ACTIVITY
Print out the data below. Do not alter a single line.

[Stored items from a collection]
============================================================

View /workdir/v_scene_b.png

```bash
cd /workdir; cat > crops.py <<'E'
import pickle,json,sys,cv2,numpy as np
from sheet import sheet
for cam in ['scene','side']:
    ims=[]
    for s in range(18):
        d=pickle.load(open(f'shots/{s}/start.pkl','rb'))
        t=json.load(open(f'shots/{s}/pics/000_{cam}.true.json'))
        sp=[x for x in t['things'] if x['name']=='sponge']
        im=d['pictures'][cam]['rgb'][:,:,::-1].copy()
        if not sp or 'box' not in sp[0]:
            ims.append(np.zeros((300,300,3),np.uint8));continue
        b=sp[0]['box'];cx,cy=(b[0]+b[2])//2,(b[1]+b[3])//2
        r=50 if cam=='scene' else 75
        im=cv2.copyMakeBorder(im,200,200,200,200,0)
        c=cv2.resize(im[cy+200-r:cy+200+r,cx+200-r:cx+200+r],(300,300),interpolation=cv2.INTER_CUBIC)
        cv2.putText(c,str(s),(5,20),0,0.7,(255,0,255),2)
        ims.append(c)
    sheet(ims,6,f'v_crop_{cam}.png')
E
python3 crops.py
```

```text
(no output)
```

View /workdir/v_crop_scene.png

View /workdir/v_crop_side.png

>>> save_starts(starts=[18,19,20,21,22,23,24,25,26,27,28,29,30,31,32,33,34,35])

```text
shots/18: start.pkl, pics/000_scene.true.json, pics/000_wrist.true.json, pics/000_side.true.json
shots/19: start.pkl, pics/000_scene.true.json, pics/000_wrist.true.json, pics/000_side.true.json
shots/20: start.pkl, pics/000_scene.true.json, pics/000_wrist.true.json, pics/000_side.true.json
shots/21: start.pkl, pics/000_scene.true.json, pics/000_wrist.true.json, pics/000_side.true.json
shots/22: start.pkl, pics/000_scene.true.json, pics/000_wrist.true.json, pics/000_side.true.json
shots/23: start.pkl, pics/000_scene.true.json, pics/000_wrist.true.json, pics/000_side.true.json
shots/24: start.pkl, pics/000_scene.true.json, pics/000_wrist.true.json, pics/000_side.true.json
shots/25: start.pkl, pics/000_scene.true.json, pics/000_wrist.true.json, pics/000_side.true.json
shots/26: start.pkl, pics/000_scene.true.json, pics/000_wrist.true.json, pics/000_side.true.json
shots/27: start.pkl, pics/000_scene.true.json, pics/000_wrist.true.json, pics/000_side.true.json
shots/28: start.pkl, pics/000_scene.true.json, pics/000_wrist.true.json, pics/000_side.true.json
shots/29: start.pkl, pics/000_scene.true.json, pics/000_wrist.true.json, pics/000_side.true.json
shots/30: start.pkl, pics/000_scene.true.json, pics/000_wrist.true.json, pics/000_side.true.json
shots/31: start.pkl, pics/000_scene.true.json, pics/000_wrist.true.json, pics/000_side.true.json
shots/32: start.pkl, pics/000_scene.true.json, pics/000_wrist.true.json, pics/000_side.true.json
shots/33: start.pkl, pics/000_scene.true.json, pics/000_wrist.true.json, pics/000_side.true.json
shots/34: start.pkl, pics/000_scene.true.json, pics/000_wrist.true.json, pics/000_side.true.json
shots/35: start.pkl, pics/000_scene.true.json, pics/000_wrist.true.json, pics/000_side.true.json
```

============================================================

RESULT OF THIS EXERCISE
View /workdir/v_scene_b.png

```bash
cd /workdir; cat > crops.py <<'E'
import pickle,json,sys,cv2,numpy as np
from sheet import sheet
for cam in ['scene','side']:
    ims=[]
    for s in range(18):
        d=pickle.load(open(f'shots/{s}/start.pkl','rb'))
        t=json.load(open(f'shots/{s}/pics/000_{cam}.true.json'))
        sp=[x for x in t['things'] if x['name']=='sponge']
        im=d['pictures'][cam]['rgb'][:,:,::-1].copy()
        if not sp or 'box' not in sp[0]:
            ims.append(np.zeros((300,300,3),np.uint8));continue
        b=sp[0]['box'];cx,cy=(b[0]+b[2])//2,(b[1]+b[3])//2
        r=50 if cam=='scene' else 75
        im=cv2.copyMakeBorder(im,200,200,200,200,0)
        c=cv2.resize(im[cy+200-r:cy+200+r,cx+200-r:cx+200+r],(300,300),interpolation=cv2.INTER_CUBIC)
        cv2.putText(c,str(s),(5,20),0,0.7,(255,0,255),2)
        ims.append(c)
    sheet(ims,6,f'v_crop_{cam}.png')
E
python3 crops.py
```

```text
(no output)
```

View /workdir/v_crop_scene.png

View /workdir/v_crop_side.png

>>> save_starts(starts=[18,19,20,21,22,23,24,25,26,27,28,29,30,31,32,33,34,35])

```text
shots/18: start.pkl, pics/000_scene.true.json, pics/000_wrist.true.json, pics/000_side.true.json
shots/19: start.pkl, pics/000_scene.true.json, pics/000_wrist.true.json, pics/000_side.true.json
shots/20: start.pkl, pics/000_scene.true.json, pics/000_wrist.true.json, pics/000_side.true.json
shots/21: start.pkl, pics/000_scene.true.json, pics/000_wrist.true.json, pics/000_side.true.json
shots/22: start.pkl, pics/000_scene.true.json, pics/000_wrist.true.json, pics/000_side.true.json
shots/23: start.pkl, pics/000_scene.true.json, pics/000_wrist.true.json, pics/000_side.true.json
shots/24: start.pkl, pics/000_scene.true.json, pics/000_wrist.true.json, pics/000_side.true.json
shots/25: start.pkl, pics/000_scene.true.json, pics/000_wrist.true.json, pics/000_side.true.json
shots/26: start.pkl, pics/000_scene.true.json, pics/000_wrist.true.json, pics/000_side.true.json
shots/27: start.pkl, pics/000_scene.true.json, pics/000_wrist.true.json, pics/000_side.true.json
shots/28: start.pkl, pics/000_scene.true.json, pics/000_wrist.true.json, pics/000_side.true.json
shots/29: start.pkl, pics/000_scene.true.json, pics/000_wrist.true.json, pics/000_side.true.json
shots/30: start.pkl, pics/000_scene.true.json, pics/000_wrist.true.json, pics/000_side.true.json
shots/31: start.pkl, pics/000_scene.true.json, pics/000_wrist.true.json, pics/000_side.true.json
shots/32: start.pkl, pics/000_scene.true.json, pics/000_wrist.true.json, pics/000_side.true.json
shots/33: start.pkl, pics/000_scene.true.json, pics/000_wrist.true.json, pics/000_side.true.json
shots/34: start.pkl, pics/000_scene.true.json, pics/000_wrist.true.json, pics/000_side.true.json
shots/35: start.pkl, pics/000_scene.true.json, pics/000_wrist.true.json, pics/000_side.true.json
```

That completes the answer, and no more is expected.